Contemporaneamente a questo profondo cambiamento, che ha preso a pretesto la morte di Filippo Raciti e si è tradotto nella militarizzazione degli stadi e dei loro dintorni tale che andare a vedere una partita ricorda un po' l'attraversare il confine tra Palestina ed Israele, i gruppi più o meno formali detti "tifoserie organizzate" hanno cominciato a trasferirsi altrove, cercando occasioni meno blindate e trovandole nelle altre serie del campionato, in cui si sono intensificate le occasioni di intervento per la gendarmeria. Occasioni di intervento che ricevono puntuale copertura mediatica, proprio come prima.

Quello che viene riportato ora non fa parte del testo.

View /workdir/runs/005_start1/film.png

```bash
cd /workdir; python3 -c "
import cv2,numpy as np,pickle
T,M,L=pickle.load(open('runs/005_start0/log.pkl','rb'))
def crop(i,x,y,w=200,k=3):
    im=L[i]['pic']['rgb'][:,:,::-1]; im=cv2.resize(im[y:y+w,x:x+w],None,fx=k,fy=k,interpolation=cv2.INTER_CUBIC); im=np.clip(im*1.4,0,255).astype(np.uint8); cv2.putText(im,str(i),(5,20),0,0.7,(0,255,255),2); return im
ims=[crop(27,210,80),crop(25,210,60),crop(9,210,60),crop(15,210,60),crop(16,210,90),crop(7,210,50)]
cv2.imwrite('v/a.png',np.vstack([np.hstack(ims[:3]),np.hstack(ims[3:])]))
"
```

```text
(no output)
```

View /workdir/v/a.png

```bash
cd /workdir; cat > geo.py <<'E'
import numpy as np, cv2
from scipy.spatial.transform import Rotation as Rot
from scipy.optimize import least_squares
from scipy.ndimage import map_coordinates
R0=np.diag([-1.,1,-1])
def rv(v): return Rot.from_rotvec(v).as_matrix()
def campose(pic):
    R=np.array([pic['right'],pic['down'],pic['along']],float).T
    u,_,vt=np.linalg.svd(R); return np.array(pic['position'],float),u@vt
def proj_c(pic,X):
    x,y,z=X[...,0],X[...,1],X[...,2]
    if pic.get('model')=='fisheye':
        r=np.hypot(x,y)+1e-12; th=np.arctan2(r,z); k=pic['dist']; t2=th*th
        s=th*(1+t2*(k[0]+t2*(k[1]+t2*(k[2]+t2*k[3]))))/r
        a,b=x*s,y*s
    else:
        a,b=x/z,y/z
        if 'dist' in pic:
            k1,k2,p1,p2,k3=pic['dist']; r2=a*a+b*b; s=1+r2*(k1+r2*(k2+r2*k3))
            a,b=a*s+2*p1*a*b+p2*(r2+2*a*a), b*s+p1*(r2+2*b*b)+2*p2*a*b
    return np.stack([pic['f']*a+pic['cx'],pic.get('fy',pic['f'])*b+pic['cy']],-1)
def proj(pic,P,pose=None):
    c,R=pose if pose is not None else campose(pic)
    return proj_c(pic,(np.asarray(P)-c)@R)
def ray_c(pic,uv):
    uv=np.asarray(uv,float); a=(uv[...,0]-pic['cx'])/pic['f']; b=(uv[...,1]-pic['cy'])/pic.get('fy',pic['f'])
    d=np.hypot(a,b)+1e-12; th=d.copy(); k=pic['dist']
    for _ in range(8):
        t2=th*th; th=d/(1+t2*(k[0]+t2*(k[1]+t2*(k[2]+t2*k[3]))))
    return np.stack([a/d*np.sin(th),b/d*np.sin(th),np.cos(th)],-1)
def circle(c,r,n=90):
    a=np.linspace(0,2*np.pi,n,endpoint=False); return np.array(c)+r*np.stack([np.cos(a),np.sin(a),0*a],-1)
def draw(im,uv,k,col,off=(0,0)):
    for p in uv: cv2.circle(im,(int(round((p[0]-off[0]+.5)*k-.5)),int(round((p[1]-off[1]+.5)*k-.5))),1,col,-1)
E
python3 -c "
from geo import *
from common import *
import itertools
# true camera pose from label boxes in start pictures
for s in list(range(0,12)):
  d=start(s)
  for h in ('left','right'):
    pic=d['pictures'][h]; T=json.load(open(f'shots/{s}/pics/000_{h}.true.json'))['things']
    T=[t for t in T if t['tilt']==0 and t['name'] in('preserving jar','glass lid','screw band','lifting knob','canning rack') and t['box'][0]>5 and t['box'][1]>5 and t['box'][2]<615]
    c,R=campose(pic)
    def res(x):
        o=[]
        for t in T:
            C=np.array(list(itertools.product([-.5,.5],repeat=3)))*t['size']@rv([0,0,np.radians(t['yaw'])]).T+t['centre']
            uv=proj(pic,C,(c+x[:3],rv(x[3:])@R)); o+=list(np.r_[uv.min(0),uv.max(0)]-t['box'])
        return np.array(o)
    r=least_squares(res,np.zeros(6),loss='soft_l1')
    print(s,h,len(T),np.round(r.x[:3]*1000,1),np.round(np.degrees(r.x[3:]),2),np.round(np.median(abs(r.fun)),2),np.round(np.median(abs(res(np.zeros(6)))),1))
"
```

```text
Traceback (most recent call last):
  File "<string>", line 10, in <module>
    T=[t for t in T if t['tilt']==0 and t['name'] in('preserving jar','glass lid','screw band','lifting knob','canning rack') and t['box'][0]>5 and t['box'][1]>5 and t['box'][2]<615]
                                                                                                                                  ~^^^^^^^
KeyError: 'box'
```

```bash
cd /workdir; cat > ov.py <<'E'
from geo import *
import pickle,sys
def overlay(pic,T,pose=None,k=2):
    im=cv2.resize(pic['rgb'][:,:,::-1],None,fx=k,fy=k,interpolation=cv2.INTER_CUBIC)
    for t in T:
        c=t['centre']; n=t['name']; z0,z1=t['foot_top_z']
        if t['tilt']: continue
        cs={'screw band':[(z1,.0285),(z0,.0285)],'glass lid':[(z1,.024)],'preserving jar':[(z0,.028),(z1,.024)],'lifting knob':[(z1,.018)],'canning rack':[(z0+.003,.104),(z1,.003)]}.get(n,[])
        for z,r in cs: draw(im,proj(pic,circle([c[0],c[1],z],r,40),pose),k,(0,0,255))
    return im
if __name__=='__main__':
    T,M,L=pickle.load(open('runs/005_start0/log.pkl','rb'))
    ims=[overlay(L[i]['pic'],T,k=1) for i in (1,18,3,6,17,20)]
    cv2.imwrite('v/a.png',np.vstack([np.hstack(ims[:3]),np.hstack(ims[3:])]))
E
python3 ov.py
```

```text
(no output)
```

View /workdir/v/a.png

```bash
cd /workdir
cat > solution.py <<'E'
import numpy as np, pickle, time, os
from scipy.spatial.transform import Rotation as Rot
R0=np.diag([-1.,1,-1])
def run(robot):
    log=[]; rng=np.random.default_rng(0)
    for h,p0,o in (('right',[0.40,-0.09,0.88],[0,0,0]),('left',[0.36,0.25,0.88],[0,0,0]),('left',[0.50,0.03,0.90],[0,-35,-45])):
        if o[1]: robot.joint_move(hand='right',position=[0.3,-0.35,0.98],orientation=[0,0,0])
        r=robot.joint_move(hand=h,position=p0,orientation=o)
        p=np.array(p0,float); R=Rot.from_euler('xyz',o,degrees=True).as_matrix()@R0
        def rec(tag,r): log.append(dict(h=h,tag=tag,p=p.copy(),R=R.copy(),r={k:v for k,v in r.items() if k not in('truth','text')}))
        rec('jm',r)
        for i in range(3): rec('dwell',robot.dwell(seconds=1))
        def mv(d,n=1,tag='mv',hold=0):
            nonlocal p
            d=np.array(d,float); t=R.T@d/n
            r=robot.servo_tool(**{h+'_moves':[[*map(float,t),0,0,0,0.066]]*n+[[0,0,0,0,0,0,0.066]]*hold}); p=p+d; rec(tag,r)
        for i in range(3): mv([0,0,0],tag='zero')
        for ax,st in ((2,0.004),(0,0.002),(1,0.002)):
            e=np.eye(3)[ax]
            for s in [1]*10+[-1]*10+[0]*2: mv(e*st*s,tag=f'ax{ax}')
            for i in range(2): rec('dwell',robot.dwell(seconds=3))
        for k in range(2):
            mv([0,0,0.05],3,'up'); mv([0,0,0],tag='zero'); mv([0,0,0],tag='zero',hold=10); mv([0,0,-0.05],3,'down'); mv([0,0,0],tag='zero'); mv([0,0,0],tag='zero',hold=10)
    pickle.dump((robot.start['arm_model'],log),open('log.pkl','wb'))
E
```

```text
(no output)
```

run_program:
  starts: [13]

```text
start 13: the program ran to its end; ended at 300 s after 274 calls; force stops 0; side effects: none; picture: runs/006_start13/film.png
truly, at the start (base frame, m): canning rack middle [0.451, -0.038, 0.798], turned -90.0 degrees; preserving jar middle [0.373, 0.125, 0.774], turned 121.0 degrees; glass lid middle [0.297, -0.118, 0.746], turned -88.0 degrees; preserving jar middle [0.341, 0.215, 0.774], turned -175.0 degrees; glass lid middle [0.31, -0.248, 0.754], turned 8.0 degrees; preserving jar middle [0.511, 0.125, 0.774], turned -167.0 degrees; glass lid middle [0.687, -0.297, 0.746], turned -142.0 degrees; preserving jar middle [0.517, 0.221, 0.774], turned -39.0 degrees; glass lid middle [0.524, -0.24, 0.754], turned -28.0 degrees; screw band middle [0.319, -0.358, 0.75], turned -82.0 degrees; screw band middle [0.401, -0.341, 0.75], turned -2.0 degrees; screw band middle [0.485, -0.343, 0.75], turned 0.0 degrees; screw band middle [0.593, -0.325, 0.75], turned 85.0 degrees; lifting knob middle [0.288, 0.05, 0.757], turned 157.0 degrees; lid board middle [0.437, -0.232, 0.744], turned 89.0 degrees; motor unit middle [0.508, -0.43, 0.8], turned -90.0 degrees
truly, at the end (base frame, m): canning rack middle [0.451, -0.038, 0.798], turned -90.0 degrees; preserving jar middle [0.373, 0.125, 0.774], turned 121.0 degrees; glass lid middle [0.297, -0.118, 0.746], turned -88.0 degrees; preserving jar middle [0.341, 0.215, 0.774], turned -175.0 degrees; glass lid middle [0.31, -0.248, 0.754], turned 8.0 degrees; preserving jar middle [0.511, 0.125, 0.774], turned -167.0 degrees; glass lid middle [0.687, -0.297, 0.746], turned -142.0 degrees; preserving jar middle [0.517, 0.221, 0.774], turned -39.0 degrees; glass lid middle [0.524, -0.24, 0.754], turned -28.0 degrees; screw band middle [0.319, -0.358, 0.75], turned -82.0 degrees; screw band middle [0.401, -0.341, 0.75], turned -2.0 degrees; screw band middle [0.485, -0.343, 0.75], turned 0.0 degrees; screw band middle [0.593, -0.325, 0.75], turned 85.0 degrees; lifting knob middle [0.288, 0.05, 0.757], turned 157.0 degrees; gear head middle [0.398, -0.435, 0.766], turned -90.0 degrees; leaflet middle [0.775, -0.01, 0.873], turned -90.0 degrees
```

La questione non è soltanto sociopsicologica. Ha anche risvolti economici di primaria importanza ai quali si dovrebbe dedicare uno scritto a parte, così come andrebbe fatto per i rapporti tra mondo del calcio in generale e mondo politico. Lo stesso andrebbe fatto con l'intera costellazione di fenomeni paracalcistici e con la loro funzione di convogliatore dell'aggressività verso obiettivi relativamente poco disturbanti per il potere costituito. Qui è solo il caso di affermare che il calcio nella sua interezza rappresenta a tutti i livelli un vero e proprio ostacolo all'ampliamento delle proprie prospettive ed all'arricchimento dei propri interessi culturali e delle proprie esperienze sociali perché intrappola rapidamente sia il praticante che lo spettatore in un contesto in cui la definizione polarizzata dell'identità con l'aggressività decerebrata che ne consegue e la ripetizione ecoica di quanto riportato dalle fonti mediatiche hanno il sopravvento su tutto il resto, imponendo l'adesione a ruoli semplicistici caratterizzati da poche variabili, i cui valori possono essere rappresentati secondo spietate scale di tipo discreto: ad esempio, in ambienti sociali vastissimi non è ammesso che ad un ragazzino il calcio non interessi. Chi confermasse questo disinteresse rischierebbe di trovarsi nella situazione ritratta in Ovosodo (1997) dove il protagonista Piero Mansani ricorda: "Vivevo in un ambiente che non ammetteva sfumature: un congiuntivo in più, un dubbio esistenziale di troppo e venivi bollato per sempre come finocchio...!". Il calcio va inteso dunque come una possente forza che livella verso il basso grazie alla doppia presenza e alla doppia pressione di fonti mediatiche e di gruppi sociali, come agenzia di formazione di schiavi integrati, di consumatori invece che di individui, di gruppi omogenei spinti alla sostanziale condivisione di meri comportamenti di consumo.